Free courses on setting up a business go live

Tuesday 25 November 2014

For those who are interested in joining or setting up a business in the digital sector, a handful of free courses have gone live.

The Digital Business Academy (DBA), an initiative supported by the government, has made the selection of eight courses available. These courses are available to anyone in the UK, regardless of age, background or pre-qualifications, and each last up to six weeks.

Areas covered include business development, finance, branding and marketing. The courses are run by industry experts and set out by top universities and business schools.

The DBA's web portal was opened by its founder, Tech City, which said that the courses would only be available in the UK and that more than 1,000 individuals have already pre-registered.

Part of the reason for this is because the portal is intended to offer a means of bridging the skills gap in the UK.

Over the next three years, a further 745,000 more workers are needed with digital skills in order to boost the UK economy. This is according to a study by O2 and Development Economics titled The Future of Digital Skills Needs in the UK Economy.

Tech City said: "Fast-growing digital businesses tell us they are not able to find the talent they need. And yet start-ups and SMEs are responsible for driving nearly half of all UK job creation. We want to help grow the talent base of the UK digital economy."

Another reason why the courses are only available in the UK at present is to ensure all participants can have access to a live educator.

Tech City promises that entrants can join a "live virtual cohort" for each of the free online courses twice a year. Here, participants can interact with educators from each of the content partners.

As such, restricting the courses to the UK will make this more manageable. Tech City hopes to test the level of response before it expands the programme so that participants from around the world can interact.
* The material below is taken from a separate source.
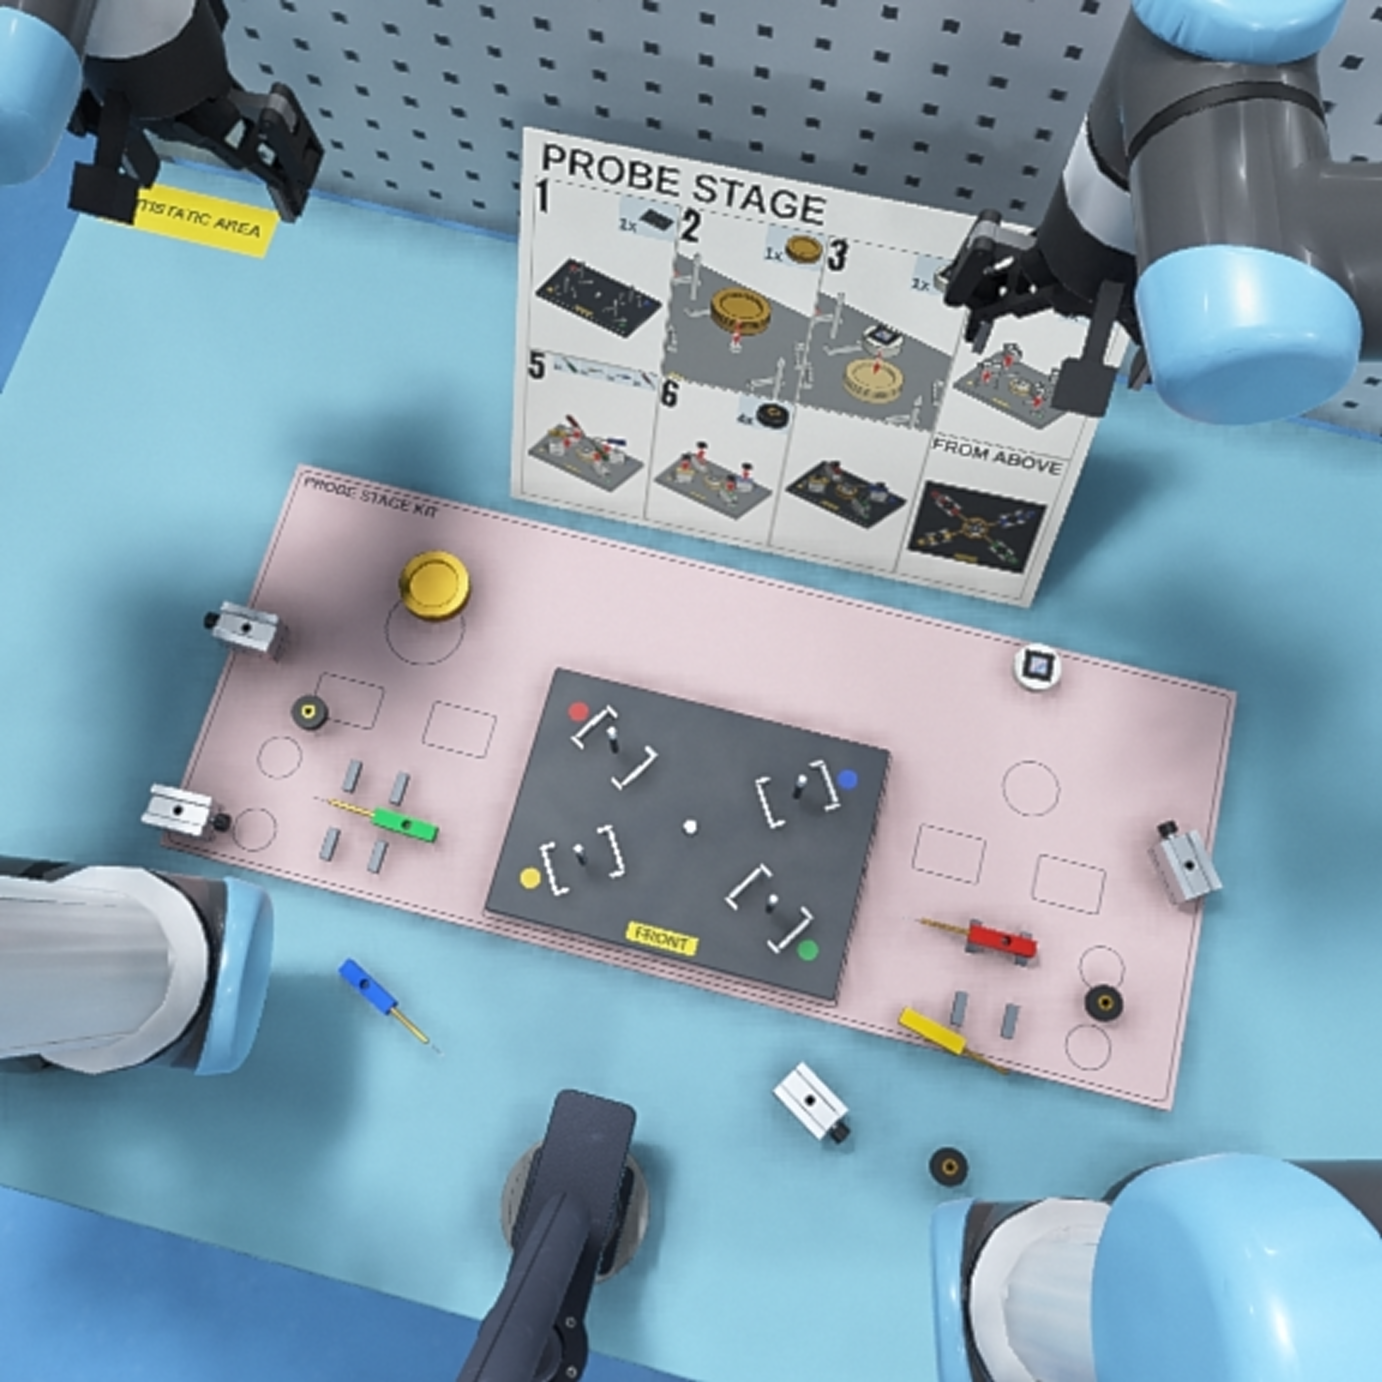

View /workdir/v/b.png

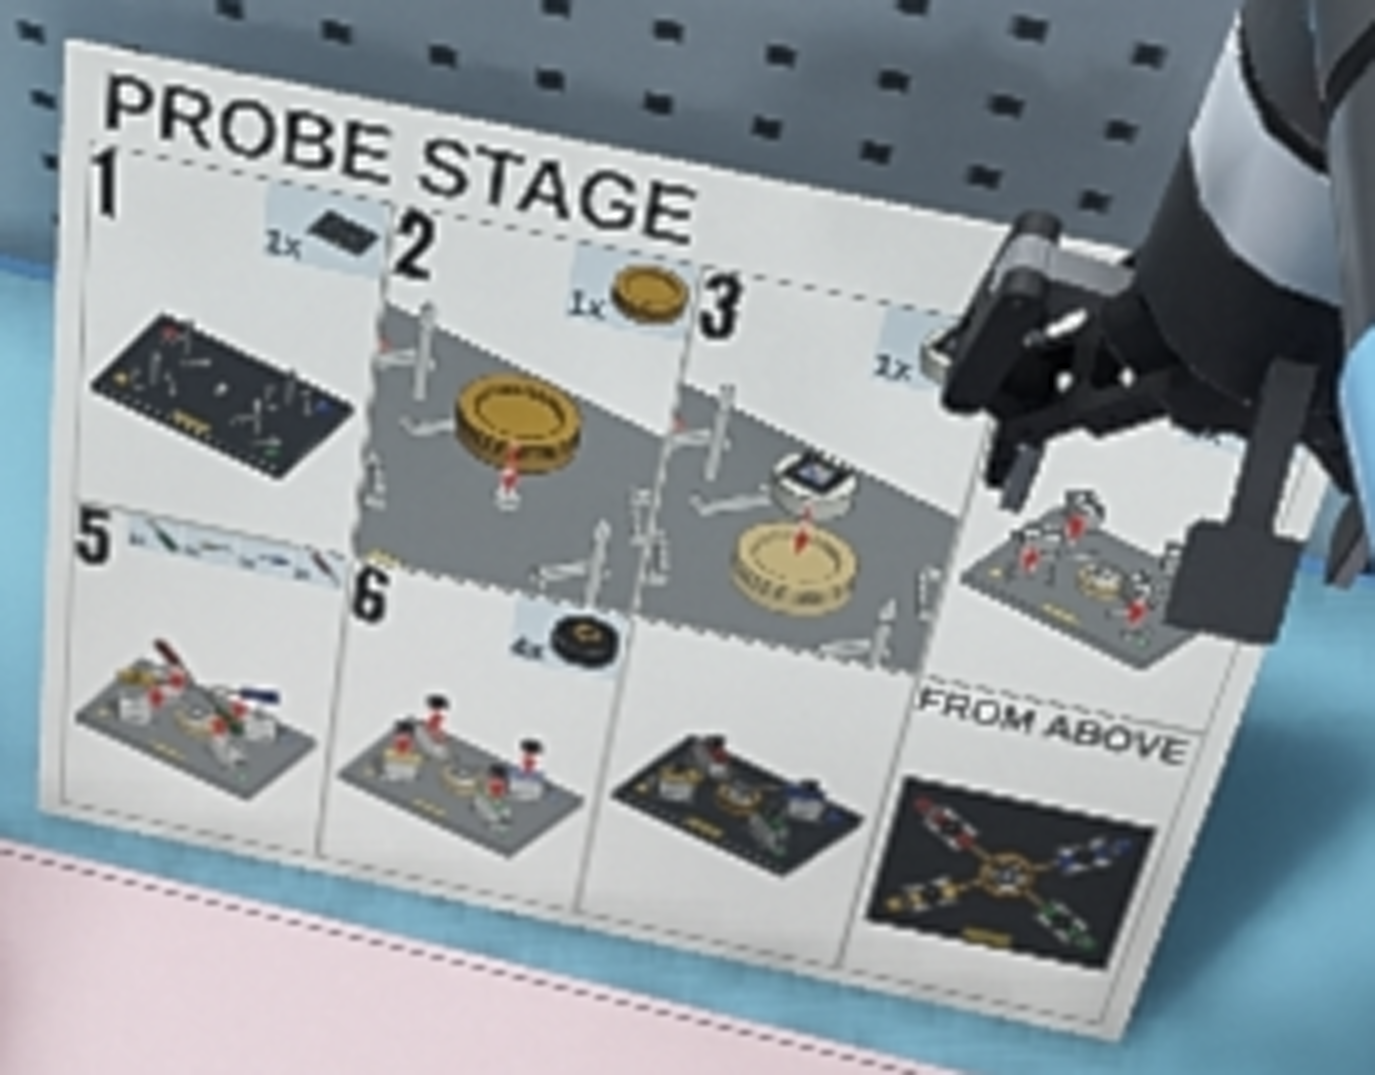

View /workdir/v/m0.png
It said: "We want this pilot to be a success, and when we get there we plan to open up the Digital Business Academy internationally."

Last week, the DBA was also endorsed by prime minister David Cameron, who said that it is part of the UK's "long-term economic plan" to ensure that people in the country have "world class digital skill".

Technology at University College London will be used to power the e-learning platform. Vice-provost at the university Professor Stephen Caddick attended the DBA's launch last week.

Professor Caddick explained that DBA is "committed" to helping as many people as it can to gain business, digital technology and entrepreneurship skills.

As well as the provision of skills, there will also be a number of other services on offer from DBA. These include start-up loans, free co-working space, paid internships and free mentoring. Those services will become available to participants upon completion of their courses.